KETA = inputbox("何文字のパスワードを作りますか?","パスワードを生成","8")

If KETA < 1 Then
    MsgBox "文字数は0以上でなくてはなりません"
End If

PASS_WRD = "A B C D E F G H J K L M N P Q R S T U V W X Y Z "
MOJISYU_A = MsgBox("アルファベット小文字を使いますか?",vbYesNo)

If MOJISYU_A = vbYes Then
    PASS_WRD = PASS_WRD + "a b c d e f g h i j k m n p q r s t u v w x y z "
End If

MOJISYU_B = MsgBox("数字を使いますか?",vbYesNo)
If MOJISYU_B = vbYes Then
    PASS_WRD = PASS_WRD + "2 3 4 5 6 7 8 9 "
End If

MOJISYU_C = MsgBox("記号を使いますか?",vbYesNo)
If MOJISYU_C = vbYes Then
    '記号
    PASS_WRD = PASS_WRD + "! # $ % & ? - _ ~ @"
End If

'指定された条件で配列を作成
PASS_STR = Split(PASS_WRD)
MAX = Ubound(pass_str)

'指定された桁数のパスワードを生成
For i=0 To KETA - 1
    Randomize
    X = abs(Int((0 - MAX) * Rnd))
    PASS = PASS + PASS_STR(X)
Next
InputBox "パスワードが完成しました","生成完了!",PASS

 このプログラムは最初に「何桁のパスワードを作るか」を聞いてきます。初期値は8桁にしてあります。初期段階では8桁のパスワードを生成する“種”として大文字のアルファベットのみ用意してます。

 桁数を指定すると「アルファベット小文字を使いますか」と聞かれ,その後「数字は?」「記号は?」と3回の問い合わせが出てきます。「はい」と答えればその文字種を含んでパスワードを生成します。「いいえ」と答えた文字種は使用されません。

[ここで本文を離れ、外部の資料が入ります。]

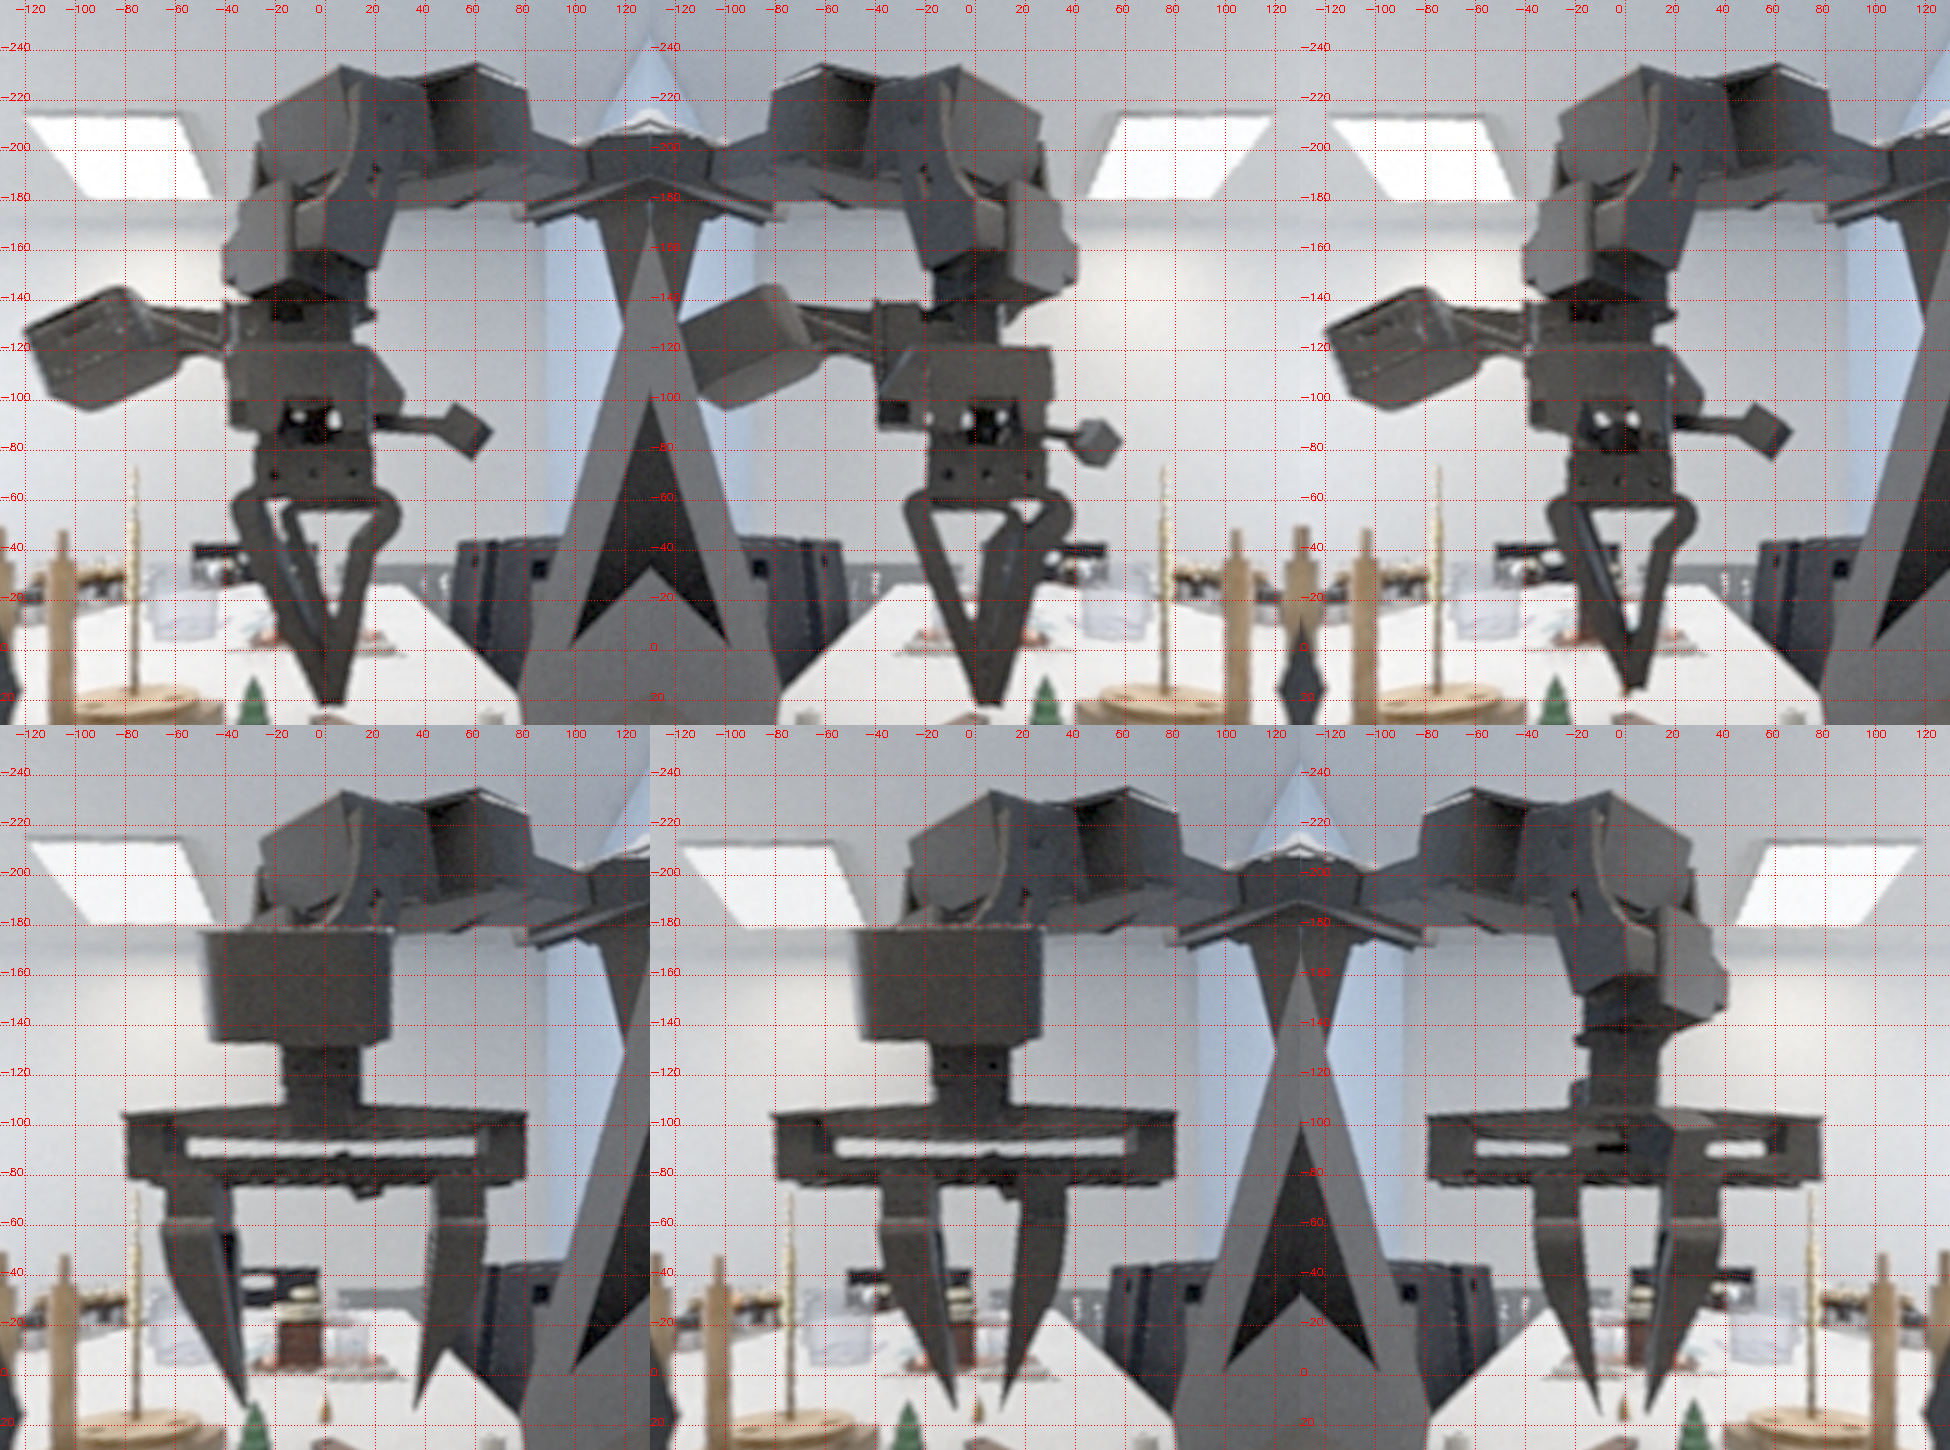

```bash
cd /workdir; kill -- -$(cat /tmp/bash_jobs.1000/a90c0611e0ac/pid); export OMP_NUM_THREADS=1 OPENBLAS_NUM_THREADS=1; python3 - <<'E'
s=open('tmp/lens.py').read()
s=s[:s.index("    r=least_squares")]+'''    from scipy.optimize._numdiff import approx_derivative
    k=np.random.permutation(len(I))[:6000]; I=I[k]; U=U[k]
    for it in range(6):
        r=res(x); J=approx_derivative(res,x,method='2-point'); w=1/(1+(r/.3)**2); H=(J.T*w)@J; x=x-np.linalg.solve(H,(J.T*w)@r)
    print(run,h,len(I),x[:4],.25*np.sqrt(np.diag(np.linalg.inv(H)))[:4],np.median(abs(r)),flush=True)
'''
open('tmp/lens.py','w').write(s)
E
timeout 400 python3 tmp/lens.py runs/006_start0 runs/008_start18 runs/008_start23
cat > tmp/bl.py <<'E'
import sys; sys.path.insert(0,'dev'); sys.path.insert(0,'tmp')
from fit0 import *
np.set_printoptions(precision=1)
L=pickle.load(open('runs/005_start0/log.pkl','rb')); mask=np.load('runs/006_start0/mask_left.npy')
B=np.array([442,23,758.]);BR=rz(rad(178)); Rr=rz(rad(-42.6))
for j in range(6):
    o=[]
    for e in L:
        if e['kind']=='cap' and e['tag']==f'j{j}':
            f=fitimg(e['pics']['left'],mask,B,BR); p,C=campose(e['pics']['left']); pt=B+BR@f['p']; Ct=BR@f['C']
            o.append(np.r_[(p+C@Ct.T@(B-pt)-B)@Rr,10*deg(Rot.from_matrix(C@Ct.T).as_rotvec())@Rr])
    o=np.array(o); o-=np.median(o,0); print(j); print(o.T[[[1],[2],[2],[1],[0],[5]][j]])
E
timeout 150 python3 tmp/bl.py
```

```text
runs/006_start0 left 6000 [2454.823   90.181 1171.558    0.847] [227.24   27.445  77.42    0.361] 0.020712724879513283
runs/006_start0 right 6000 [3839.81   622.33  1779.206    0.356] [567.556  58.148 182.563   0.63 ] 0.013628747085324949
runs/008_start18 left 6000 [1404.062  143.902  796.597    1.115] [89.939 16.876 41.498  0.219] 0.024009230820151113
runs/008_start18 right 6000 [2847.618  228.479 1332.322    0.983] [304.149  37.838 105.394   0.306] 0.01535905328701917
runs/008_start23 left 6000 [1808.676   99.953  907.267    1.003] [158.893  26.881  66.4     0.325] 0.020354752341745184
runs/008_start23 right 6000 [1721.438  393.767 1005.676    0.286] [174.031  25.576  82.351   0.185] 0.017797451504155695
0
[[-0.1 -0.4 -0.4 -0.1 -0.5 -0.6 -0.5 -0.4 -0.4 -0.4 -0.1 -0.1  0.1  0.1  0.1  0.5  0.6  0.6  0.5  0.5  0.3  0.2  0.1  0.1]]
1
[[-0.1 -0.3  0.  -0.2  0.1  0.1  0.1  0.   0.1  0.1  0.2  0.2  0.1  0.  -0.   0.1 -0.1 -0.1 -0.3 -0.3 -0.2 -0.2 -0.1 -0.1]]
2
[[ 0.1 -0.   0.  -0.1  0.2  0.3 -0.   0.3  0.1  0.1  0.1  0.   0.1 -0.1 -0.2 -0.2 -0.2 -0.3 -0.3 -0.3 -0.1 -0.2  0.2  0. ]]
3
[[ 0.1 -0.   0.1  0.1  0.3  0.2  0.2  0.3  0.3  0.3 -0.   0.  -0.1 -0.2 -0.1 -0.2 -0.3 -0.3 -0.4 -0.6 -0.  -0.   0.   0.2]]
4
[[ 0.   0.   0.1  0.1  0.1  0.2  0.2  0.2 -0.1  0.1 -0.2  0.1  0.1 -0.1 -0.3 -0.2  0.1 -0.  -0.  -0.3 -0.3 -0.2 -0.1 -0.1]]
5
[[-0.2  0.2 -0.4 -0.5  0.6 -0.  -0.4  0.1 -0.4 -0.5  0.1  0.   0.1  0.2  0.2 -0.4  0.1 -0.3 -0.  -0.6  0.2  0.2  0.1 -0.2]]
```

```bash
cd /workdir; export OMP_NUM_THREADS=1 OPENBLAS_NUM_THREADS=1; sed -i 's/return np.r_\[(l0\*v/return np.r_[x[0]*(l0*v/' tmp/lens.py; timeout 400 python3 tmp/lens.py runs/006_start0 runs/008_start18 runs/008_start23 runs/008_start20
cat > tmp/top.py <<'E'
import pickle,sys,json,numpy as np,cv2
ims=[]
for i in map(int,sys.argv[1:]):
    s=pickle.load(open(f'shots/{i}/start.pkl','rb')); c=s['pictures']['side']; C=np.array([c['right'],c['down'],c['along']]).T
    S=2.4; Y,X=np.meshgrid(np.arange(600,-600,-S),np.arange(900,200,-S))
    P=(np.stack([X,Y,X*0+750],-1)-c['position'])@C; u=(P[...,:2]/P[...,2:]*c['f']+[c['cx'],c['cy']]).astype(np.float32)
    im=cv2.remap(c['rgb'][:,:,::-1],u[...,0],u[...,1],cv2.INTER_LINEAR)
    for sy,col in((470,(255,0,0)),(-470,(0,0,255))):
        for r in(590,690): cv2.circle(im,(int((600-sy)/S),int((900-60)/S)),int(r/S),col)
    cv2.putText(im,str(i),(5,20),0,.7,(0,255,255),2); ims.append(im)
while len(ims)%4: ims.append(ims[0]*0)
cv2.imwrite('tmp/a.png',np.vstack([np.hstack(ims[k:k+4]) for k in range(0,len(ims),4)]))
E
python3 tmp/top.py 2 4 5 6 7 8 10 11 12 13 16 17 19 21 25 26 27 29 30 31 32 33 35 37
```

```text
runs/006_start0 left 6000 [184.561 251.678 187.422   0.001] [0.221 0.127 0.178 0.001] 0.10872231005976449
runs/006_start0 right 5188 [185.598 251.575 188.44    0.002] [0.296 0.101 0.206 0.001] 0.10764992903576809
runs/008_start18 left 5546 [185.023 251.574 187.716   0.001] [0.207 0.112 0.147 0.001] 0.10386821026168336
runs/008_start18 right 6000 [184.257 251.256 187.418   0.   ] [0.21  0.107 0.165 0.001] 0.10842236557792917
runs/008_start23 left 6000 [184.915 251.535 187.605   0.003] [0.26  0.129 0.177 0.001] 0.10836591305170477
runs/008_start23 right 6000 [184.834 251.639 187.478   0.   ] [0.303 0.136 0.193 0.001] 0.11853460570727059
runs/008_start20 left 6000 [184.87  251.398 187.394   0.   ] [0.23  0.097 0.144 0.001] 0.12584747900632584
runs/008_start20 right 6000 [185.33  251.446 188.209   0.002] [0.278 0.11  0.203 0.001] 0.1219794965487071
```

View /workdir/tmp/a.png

 文字種を追加したり削除したい場合には「文字[半角スペース]」という書式さえ守っていただければ大丈夫です。この半角スペースは非常に重要で,リスト1の(1)のところの
PASS_STR = Split(PASS_WRD)
の部分に大きくかかわってきます。Splitというのは引数として与えられた文字列を指定された文字種で分割して配列に取り込むという関数です。サンプルのように区切りとなる文字種を指定しない場合,半角スペースごとに分割されて配列に取り込まれます。だからもしAB CDE Fのような書き方をしてしまうと,ABという2文字,CDEという3文字が一つの要素になってしまうため,最初に指定した桁に合わないパスワードができてしまいます。1文字ずつスペースを入れるという約束は守ってください。

 さて,すべてのオプションを指定すると,プログラムは乱数を発生させて,選択要素になっている文字列の中から適当なものを指定された桁数分だけ抽出,合成します。最後に生成されたパスワードが表示されますが,ここはMsgBoxではなくてInputBoxを使っています。コピー&ペーストしたり,出てきたものに細工(気に入らないこともあるでしょう)しやすいですからね。

 このプログラムはオプションで数字が入るように選択したからといって,必ずしも数字が入ってくるわけではありません。「数字が入る可能性がある」です。ランダムに抽出される文字の候補の中に数字が入るけれども,それを含むパスワードの生成を約束するわけではないんですね。ある賞にノミネートはされて会場にはいるけれども,ノミネート=入賞確約ではないというわけです。

ちょっとした配慮が間違いを減らす
チューニングのポイント

 パスワードの種となる文字列には,大文字アルファベットからは「O(オー)と「I(アイ)」が抜いてあります。小文字からは「o(オー)」と「l(エル)」,数字では「0(ゼロ)」と「1(いち)」を抜いています。これらの文字は見分けにくく,正しく打ち込んでいるつもりなのに違っていたということが多々ある文字たちです。

 数字や記号はアルファベット(26文字)に対して数が少ない(数字は10文字)ため,生成後のパスワードでアルファベットよりもどうしても出現頻度が落ちます。これを改善するならば数字は0から9を2回繰り返してデータにしておく(そうすると20個の候補になります),記号は3~4回繰り返してデータにしておくといった細工をしておけばいいでしょう。これで選択された文字種にはほぼ均等に選択される機会が生まれます。

 また記号類についてはサイトなどでは「使用できる記号は−(ハイフン)と_(アンダースコア)だけです」といった制約があるところもあります。その場合は記号類として書かれている文字列の部分を修正してやってください。

 このサンプルはちょっと手を入れていただけばVBAでも使えます。ExcelやAccessで数千人の顧客情報のパスワード欄に,だぁ~とパスワードを埋めていくということもできます。

 拡張についてはいくつか案がありますね。例えば何千件作っても同一パスワードが絶対に存在しないチェックなどがあります。絶対同一がありえないというプログラムにしたい場合は,いったん生成したパスワードをファイルに書き出しておいて,生成ごとに1行ずつ比較し,合致がなければファイル末尾に追加といった流れになると思います。IDが違い,パスワードがここまで無作為なものならば,実際には同一パスワードが1/数千の確率で出てきても危険ということは少ないと思いますけどね。